Murphy was born July 7, 1850, in New York City, New York.

He joined the United States Marine Corps in 1873 and fought in several wars, including the Spanish–American War and World War I. In 1893 he commanded the Marine detachment that guarded the exhibits for the World's Columbian Exposition in Chicago, Illinois. The naval exhibit contained items that were loaned by the United States Department of State and other foreign governments for display.
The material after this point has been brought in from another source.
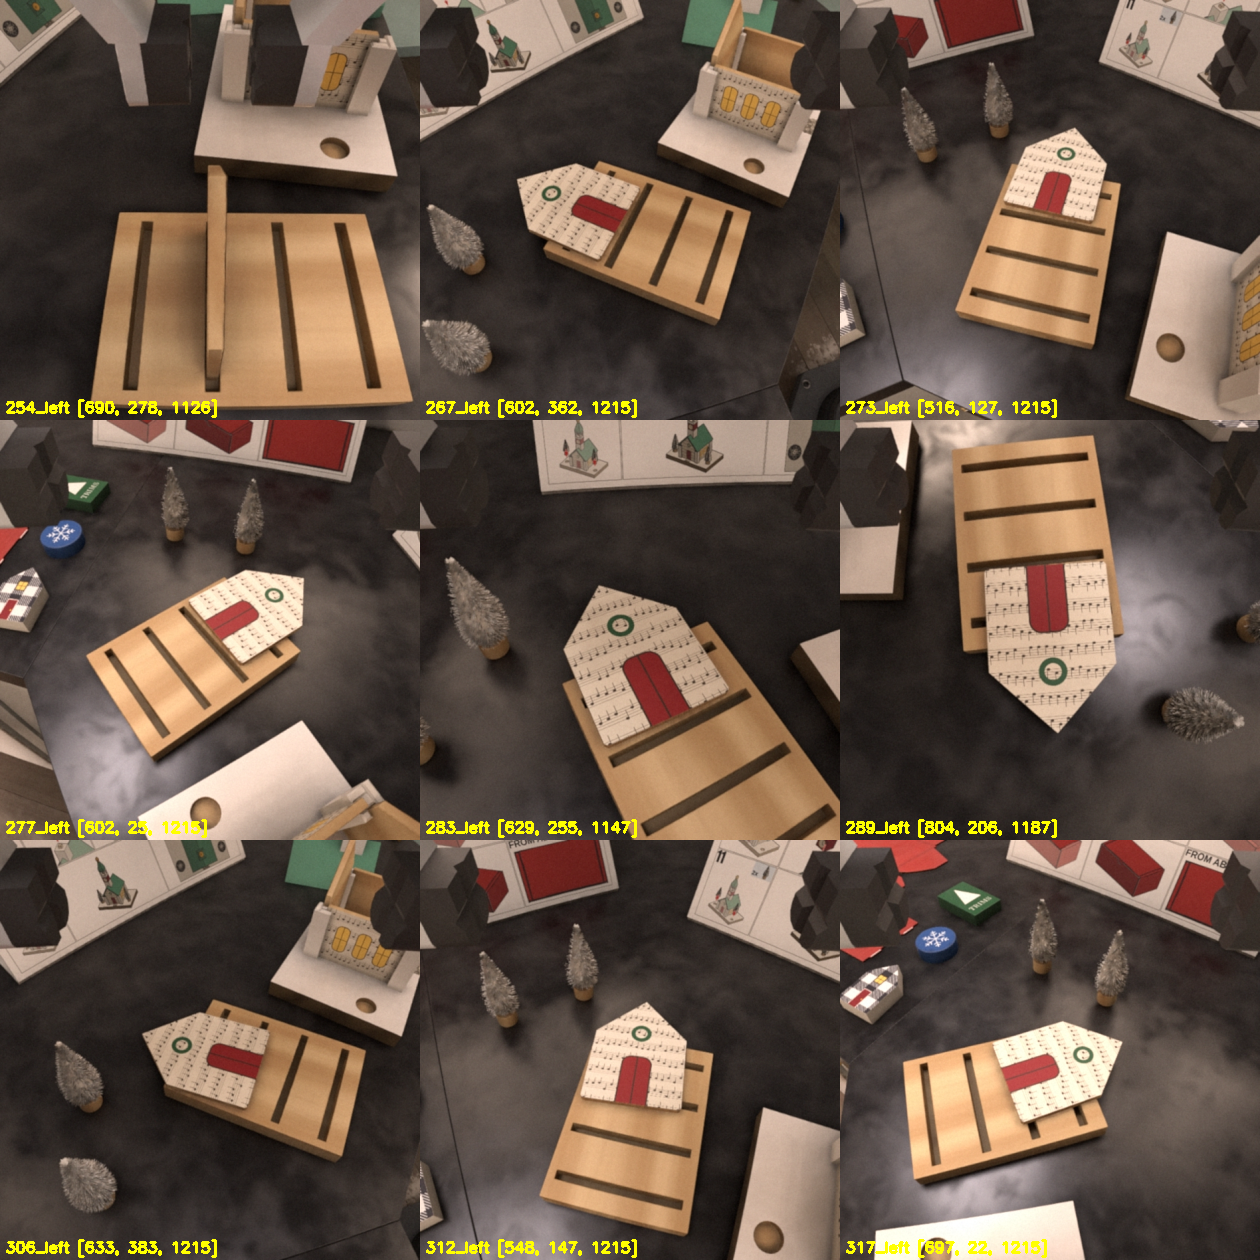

In 1894 Commandant of the Marine Corps Colonel Heywood appointed Captain Murphy to lead the Marine Corps School of Application. Murphy started this assignment March 8, 1894 and on May 3, 1894, the school graduated its third class of officers and second class of noncommissioned officers.

On October 10, 1910, he retired as a colonel on his own request, but returned to active duty from April 1917 to June 1920 during World War I.

He died November 9, 1931, in Brooklyn, New York, and is buried in Evergreen Cemetery Brooklyn, New York.

==Marine Corps Brevet Medal citation==

===Secretary of the Navy citation===
Citation
The Secretary of the Navy takes pleasure in transmitting to Captain Paul St. Clair Murphy, United States Marine Corps, the Brevet Medal which is awarded in accordance with Marine Corps Order No. 26 (1921), for gallant service as Fleet Marine Officer, North Atlantic Fleet, in the naval battle of Santiago, Cuba, on 3 July 1898. On 10 August 1898, Captain Murphy is appointed Major, by brevet, to rank from 3 July 1898.